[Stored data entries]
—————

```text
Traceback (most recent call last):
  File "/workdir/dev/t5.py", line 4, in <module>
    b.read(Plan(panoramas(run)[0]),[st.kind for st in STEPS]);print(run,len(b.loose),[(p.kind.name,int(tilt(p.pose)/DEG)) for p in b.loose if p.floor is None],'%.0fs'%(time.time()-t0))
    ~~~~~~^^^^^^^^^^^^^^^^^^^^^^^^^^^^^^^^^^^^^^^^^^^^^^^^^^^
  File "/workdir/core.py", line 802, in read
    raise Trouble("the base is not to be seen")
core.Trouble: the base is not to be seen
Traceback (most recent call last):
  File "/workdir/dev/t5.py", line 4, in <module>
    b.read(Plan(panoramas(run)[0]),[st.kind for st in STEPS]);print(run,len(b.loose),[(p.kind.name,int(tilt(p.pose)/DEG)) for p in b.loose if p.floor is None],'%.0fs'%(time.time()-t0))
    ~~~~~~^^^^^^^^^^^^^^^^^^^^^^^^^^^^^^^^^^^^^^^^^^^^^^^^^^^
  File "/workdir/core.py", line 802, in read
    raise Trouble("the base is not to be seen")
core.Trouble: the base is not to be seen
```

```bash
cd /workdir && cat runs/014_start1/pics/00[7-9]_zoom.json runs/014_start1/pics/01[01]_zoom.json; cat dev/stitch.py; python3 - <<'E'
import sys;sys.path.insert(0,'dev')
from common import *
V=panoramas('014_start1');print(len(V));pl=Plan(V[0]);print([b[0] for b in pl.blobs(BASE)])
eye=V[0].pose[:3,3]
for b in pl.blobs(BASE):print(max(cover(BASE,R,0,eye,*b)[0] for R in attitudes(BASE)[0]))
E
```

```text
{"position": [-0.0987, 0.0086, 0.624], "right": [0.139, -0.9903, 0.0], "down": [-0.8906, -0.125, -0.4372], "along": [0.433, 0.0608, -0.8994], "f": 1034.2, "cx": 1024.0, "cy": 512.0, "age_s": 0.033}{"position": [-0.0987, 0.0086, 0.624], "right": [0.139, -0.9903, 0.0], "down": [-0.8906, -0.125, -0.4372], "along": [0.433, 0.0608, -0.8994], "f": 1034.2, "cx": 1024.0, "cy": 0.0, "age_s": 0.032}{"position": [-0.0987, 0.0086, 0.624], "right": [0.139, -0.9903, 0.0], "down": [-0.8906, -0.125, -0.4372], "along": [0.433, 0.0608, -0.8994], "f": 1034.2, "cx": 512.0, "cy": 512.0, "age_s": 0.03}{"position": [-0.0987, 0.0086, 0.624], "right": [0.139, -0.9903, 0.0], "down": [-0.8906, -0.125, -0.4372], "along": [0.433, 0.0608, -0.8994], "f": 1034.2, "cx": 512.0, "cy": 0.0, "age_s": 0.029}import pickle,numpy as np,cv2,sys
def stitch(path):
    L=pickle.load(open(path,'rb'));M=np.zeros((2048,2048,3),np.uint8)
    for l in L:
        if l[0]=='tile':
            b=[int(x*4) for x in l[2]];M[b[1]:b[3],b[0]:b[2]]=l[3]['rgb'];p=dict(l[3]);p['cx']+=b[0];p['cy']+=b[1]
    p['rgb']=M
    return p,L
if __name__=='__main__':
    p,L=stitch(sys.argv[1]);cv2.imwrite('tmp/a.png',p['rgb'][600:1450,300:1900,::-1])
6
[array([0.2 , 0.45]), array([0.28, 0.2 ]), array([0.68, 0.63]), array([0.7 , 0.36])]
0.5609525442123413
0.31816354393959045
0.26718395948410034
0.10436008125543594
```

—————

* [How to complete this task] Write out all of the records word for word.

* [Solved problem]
```text
Traceback (most recent call last):
  File "/workdir/dev/t5.py", line 4, in <module>
    b.read(Plan(panoramas(run)[0]),[st.kind for st in STEPS]);print(run,len(b.loose),[(p.kind.name,int(tilt(p.pose)/DEG)) for p in b.loose if p.floor is None],'%.0fs'%(time.time()-t0))
    ~~~~~~^^^^^^^^^^^^^^^^^^^^^^^^^^^^^^^^^^^^^^^^^^^^^^^^^^^
  File "/workdir/core.py", line 802, in read
    raise Trouble("the base is not to be seen")
core.Trouble: the base is not to be seen
Traceback (most recent call last):
  File "/workdir/dev/t5.py", line 4, in <module>
    b.read(Plan(panoramas(run)[0]),[st.kind for st in STEPS]);print(run,len(b.loose),[(p.kind.name,int(tilt(p.pose)/DEG)) for p in b.loose if p.floor is None],'%.0fs'%(time.time()-t0))
    ~~~~~~^^^^^^^^^^^^^^^^^^^^^^^^^^^^^^^^^^^^^^^^^^^^^^^^^^^
  File "/workdir/core.py", line 802, in read
    raise Trouble("the base is not to be seen")
core.Trouble: the base is not to be seen
```

```bash
cd /workdir && cat runs/014_start1/pics/00[7-9]_zoom.json runs/014_start1/pics/01[01]_zoom.json; cat dev/stitch.py; python3 - <<'E'
import sys;sys.path.insert(0,'dev')
from common import *
V=panoramas('014_start1');print(len(V));pl=Plan(V[0]);print([b[0] for b in pl.blobs(BASE)])
eye=V[0].pose[:3,3]
for b in pl.blobs(BASE):print(max(cover(BASE,R,0,eye,*b)[0] for R in attitudes(BASE)[0]))
E
```

```text
{"position": [-0.0987, 0.0086, 0.624], "right": [0.139, -0.9903, 0.0], "down": [-0.8906, -0.125, -0.4372], "along": [0.433, 0.0608, -0.8994], "f": 1034.2, "cx": 1024.0, "cy": 512.0, "age_s": 0.033}{"position": [-0.0987, 0.0086, 0.624], "right": [0.139, -0.9903, 0.0], "down": [-0.8906, -0.125, -0.4372], "along": [0.433, 0.0608, -0.8994], "f": 1034.2, "cx": 1024.0, "cy": 0.0, "age_s": 0.032}{"position": [-0.0987, 0.0086, 0.624], "right": [0.139, -0.9903, 0.0], "down": [-0.8906, -0.125, -0.4372], "along": [0.433, 0.0608, -0.8994], "f": 1034.2, "cx": 512.0, "cy": 512.0, "age_s": 0.03}{"position": [-0.0987, 0.0086, 0.624], "right": [0.139, -0.9903, 0.0], "down": [-0.8906, -0.125, -0.4372], "along": [0.433, 0.0608, -0.8994], "f": 1034.2, "cx": 512.0, "cy": 0.0, "age_s": 0.029}import pickle,numpy as np,cv2,sys
def stitch(path):
    L=pickle.load(open(path,'rb'));M=np.zeros((2048,2048,3),np.uint8)
    for l in L:
        if l[0]=='tile':
            b=[int(x*4) for x in l[2]];M[b[1]:b[3],b[0]:b[2]]=l[3]['rgb'];p=dict(l[3]);p['cx']+=b[0];p['cy']+=b[1]
    p['rgb']=M
    return p,L
if __name__=='__main__':
    p,L=stitch(sys.argv[1]);cv2.imwrite('tmp/a.png',p['rgb'][600:1450,300:1900,::-1])
6
[array([0.2 , 0.45]), array([0.28, 0.2 ]), array([0.68, 0.63]), array([0.7 , 0.36])]
0.5609525442123413
0.31816354393959045
0.26718395948410034
0.10436008125543594
```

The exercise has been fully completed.